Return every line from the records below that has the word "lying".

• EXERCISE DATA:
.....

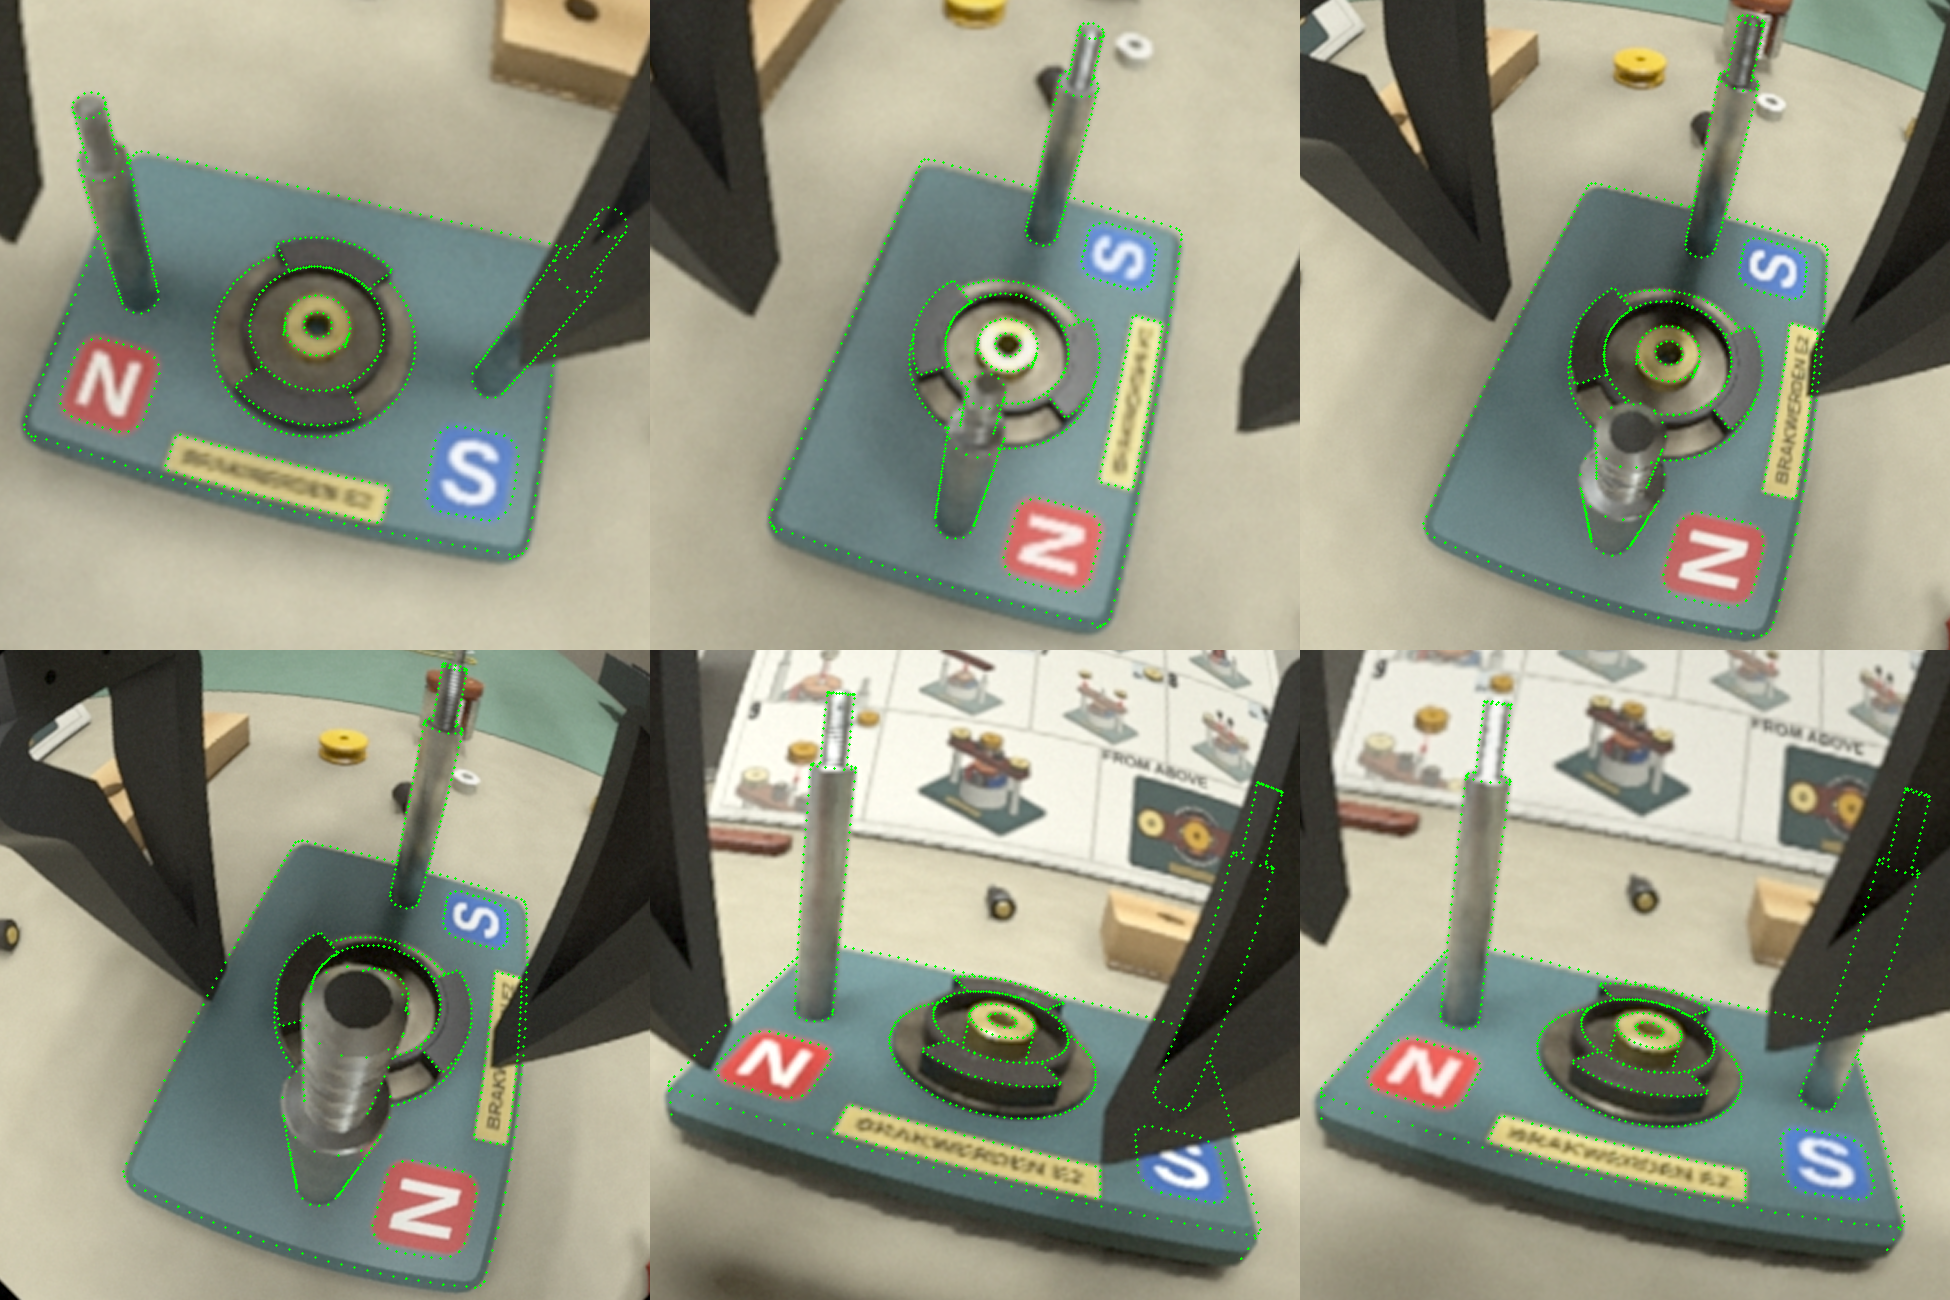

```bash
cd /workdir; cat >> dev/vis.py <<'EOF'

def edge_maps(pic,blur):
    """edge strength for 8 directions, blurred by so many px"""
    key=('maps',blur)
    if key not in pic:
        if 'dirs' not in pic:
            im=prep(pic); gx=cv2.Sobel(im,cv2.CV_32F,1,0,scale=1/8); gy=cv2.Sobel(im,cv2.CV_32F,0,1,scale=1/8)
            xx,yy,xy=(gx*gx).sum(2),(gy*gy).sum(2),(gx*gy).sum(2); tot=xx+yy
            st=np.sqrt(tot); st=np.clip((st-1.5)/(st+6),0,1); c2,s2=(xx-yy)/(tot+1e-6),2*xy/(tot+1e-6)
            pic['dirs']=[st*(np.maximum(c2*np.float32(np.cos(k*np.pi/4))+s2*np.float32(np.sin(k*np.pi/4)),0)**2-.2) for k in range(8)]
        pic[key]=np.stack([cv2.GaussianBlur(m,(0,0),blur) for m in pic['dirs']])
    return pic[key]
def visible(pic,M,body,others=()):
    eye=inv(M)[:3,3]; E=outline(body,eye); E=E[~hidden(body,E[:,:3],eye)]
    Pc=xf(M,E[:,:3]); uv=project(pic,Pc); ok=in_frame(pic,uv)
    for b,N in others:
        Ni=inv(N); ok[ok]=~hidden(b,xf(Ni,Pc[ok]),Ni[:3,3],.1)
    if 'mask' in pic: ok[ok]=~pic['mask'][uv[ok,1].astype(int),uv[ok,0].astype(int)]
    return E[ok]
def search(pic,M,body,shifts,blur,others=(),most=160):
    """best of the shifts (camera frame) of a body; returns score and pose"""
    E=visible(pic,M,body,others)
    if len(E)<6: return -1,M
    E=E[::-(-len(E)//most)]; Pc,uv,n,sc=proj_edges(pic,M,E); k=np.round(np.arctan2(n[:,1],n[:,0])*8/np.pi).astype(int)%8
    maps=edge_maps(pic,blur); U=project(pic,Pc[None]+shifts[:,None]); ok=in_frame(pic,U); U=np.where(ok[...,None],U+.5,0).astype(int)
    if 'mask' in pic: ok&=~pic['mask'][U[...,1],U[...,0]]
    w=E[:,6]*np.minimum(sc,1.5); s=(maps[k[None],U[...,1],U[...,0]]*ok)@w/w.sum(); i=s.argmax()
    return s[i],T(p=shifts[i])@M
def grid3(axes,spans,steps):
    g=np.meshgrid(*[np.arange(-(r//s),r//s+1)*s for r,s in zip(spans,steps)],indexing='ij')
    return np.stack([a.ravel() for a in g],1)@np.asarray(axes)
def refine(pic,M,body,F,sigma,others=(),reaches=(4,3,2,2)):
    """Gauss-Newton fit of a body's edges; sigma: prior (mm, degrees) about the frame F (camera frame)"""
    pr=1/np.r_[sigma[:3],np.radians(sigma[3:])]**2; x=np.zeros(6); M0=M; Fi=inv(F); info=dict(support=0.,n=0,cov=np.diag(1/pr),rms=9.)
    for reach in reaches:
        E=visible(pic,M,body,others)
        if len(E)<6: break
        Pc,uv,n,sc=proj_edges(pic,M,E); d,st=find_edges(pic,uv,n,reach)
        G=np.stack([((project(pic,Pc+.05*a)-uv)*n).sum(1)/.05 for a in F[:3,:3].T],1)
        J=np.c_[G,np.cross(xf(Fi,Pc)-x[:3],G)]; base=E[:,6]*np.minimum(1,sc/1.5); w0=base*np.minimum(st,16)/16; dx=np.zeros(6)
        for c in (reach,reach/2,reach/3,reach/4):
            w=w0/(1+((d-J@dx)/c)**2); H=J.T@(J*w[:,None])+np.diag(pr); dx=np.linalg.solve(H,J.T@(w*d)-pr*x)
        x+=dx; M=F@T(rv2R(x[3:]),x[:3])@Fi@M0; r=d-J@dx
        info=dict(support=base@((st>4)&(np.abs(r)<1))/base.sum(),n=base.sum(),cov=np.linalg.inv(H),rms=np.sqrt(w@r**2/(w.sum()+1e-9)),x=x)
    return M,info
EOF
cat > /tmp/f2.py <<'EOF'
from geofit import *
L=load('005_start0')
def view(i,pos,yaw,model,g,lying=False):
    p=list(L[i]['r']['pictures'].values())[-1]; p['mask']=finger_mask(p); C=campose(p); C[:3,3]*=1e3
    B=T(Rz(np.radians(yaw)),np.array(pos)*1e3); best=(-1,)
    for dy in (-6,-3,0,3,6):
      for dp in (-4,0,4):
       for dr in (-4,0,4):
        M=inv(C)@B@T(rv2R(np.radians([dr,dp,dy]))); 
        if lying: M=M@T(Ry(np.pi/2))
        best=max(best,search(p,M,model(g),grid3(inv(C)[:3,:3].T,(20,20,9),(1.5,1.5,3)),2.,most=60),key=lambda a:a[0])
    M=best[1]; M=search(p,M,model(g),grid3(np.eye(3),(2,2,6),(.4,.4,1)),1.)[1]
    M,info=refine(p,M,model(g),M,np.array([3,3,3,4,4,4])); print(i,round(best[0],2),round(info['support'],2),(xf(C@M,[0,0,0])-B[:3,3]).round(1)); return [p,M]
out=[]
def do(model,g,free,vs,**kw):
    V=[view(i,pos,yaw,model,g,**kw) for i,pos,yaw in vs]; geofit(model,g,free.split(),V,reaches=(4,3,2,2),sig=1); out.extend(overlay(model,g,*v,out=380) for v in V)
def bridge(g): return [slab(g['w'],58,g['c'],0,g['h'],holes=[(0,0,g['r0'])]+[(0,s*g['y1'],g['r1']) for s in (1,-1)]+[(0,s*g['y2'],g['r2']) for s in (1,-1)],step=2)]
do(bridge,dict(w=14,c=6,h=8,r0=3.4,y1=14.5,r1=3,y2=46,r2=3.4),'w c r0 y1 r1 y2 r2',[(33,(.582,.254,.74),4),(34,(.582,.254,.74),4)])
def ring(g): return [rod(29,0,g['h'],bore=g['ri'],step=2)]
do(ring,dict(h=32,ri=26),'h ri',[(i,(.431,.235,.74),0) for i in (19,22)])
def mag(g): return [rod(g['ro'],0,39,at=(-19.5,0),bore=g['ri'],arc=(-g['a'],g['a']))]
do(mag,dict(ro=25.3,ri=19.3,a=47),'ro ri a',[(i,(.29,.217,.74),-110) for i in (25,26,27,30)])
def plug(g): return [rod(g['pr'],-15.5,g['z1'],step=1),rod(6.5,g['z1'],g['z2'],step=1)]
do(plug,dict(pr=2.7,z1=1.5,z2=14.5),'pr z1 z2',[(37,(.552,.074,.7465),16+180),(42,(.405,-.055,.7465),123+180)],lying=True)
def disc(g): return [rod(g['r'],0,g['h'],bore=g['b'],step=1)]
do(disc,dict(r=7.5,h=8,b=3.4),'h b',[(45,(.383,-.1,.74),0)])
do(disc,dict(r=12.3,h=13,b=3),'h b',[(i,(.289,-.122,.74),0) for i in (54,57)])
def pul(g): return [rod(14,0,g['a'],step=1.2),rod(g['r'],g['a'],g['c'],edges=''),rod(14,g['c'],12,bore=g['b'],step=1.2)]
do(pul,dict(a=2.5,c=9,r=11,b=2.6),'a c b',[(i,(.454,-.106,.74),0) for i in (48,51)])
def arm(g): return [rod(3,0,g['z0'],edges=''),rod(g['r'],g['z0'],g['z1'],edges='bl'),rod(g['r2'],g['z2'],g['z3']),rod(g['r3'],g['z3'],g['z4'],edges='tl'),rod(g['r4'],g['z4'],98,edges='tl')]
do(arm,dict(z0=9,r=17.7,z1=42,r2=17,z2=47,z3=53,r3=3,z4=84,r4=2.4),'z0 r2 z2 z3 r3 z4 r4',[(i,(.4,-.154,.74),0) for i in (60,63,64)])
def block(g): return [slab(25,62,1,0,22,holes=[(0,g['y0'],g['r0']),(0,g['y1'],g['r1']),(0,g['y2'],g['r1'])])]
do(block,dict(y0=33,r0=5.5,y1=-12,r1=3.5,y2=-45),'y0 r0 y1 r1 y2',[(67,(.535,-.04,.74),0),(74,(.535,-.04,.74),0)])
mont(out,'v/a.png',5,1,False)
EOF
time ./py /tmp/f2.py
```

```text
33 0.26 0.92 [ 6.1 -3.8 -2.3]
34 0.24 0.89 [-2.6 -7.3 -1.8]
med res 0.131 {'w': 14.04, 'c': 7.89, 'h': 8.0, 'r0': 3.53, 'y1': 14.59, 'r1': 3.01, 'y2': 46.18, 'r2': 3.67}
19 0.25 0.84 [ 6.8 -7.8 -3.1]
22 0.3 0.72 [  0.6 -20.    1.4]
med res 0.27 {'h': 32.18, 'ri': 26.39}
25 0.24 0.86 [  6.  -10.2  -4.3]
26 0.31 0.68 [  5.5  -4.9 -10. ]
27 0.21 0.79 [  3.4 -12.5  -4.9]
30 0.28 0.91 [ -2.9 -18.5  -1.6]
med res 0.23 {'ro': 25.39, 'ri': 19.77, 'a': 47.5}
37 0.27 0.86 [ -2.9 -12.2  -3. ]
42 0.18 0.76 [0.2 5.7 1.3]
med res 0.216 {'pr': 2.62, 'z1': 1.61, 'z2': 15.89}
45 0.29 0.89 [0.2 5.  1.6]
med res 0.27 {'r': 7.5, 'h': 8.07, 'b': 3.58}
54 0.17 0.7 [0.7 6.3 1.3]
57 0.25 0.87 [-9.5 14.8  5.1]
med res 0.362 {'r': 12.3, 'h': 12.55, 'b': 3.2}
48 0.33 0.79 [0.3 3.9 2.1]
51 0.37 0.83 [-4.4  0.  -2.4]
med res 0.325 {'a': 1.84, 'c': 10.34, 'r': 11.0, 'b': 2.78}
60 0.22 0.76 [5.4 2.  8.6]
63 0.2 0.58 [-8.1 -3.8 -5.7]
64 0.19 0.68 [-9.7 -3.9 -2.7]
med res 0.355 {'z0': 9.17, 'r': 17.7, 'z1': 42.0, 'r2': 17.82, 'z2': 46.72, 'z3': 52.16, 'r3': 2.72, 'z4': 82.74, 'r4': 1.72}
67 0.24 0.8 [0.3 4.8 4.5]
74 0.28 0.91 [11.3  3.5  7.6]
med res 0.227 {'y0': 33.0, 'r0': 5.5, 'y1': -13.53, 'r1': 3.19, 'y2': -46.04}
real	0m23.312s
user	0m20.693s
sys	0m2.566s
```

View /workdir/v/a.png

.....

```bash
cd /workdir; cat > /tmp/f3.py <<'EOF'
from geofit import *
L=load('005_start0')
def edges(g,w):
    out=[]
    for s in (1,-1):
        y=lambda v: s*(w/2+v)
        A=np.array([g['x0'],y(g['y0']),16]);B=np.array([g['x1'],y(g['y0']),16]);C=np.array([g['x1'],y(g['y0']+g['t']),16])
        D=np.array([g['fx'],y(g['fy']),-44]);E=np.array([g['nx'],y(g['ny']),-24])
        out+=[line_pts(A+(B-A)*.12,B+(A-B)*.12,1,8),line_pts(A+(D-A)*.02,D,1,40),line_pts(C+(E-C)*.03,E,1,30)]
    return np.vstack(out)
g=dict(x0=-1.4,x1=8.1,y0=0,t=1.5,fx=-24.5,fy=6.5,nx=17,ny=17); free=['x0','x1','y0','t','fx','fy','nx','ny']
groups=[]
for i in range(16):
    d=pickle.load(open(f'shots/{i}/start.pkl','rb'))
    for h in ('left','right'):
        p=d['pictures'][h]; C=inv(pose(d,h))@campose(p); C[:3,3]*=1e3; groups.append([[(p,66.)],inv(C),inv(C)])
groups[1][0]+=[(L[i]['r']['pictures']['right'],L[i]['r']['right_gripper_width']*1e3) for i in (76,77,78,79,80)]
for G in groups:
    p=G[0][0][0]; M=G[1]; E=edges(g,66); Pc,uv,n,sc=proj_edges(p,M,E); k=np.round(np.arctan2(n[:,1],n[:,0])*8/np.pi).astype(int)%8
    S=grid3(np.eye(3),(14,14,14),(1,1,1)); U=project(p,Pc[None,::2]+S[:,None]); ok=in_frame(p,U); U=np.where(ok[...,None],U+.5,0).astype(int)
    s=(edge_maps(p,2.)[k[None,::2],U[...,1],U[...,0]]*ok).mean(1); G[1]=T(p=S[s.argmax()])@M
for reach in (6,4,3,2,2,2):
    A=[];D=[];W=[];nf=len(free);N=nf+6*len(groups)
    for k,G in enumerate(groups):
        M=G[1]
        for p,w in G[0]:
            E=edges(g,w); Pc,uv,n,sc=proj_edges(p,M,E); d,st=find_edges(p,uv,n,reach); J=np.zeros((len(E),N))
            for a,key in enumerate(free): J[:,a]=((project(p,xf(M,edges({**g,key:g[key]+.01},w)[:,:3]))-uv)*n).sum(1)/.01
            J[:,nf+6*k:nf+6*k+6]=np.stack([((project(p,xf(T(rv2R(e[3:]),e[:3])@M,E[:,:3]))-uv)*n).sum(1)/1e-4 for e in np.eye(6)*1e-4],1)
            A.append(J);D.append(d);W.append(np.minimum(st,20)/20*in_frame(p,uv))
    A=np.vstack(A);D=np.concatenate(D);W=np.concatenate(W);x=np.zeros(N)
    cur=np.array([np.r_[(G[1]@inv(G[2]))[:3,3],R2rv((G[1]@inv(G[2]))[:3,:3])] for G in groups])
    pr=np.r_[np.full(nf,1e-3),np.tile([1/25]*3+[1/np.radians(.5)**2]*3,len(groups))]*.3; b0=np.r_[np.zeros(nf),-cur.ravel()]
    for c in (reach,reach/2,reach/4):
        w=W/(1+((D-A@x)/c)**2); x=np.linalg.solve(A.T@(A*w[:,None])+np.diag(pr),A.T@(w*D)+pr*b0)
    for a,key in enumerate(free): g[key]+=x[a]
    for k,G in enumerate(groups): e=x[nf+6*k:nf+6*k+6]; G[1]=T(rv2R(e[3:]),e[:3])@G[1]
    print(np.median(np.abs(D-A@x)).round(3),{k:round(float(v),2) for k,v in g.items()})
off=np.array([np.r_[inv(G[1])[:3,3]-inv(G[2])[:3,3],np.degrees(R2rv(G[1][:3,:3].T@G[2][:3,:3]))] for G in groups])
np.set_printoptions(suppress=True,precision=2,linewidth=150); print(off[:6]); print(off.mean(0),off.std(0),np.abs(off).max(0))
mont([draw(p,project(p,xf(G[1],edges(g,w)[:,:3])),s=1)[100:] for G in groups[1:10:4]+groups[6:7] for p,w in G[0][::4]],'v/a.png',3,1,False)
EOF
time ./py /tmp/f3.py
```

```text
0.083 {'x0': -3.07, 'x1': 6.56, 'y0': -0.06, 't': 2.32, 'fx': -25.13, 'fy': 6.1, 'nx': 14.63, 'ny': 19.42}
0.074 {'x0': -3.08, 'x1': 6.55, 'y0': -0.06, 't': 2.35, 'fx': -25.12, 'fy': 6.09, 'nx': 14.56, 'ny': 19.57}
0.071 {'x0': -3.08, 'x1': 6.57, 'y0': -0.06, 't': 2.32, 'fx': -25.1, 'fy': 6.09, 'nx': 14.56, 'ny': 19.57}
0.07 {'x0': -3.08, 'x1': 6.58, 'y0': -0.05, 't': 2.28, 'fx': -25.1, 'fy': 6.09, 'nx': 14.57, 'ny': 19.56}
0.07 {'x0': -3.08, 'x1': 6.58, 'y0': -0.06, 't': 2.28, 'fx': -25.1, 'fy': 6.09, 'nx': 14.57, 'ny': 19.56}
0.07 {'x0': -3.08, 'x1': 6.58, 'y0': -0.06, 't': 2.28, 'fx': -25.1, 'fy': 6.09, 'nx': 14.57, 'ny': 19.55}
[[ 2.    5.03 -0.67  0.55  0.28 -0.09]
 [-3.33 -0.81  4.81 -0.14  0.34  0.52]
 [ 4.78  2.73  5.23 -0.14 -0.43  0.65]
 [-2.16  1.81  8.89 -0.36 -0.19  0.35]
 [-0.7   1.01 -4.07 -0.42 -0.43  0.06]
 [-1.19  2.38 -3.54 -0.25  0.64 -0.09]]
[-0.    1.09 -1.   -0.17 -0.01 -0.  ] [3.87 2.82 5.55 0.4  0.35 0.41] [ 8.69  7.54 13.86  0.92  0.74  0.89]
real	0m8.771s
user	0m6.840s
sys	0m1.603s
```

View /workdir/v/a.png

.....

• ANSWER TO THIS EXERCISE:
def view(i,pos,yaw,model,g,lying=False):
        if lying: M=M@T(Ry(np.pi/2))
do(plug,dict(pr=2.7,z1=1.5,z2=14.5),'pr z1 z2',[(37,(.552,.074,.7465),16+180),(42,(.405,-.055,.7465),123+180)],lying=True)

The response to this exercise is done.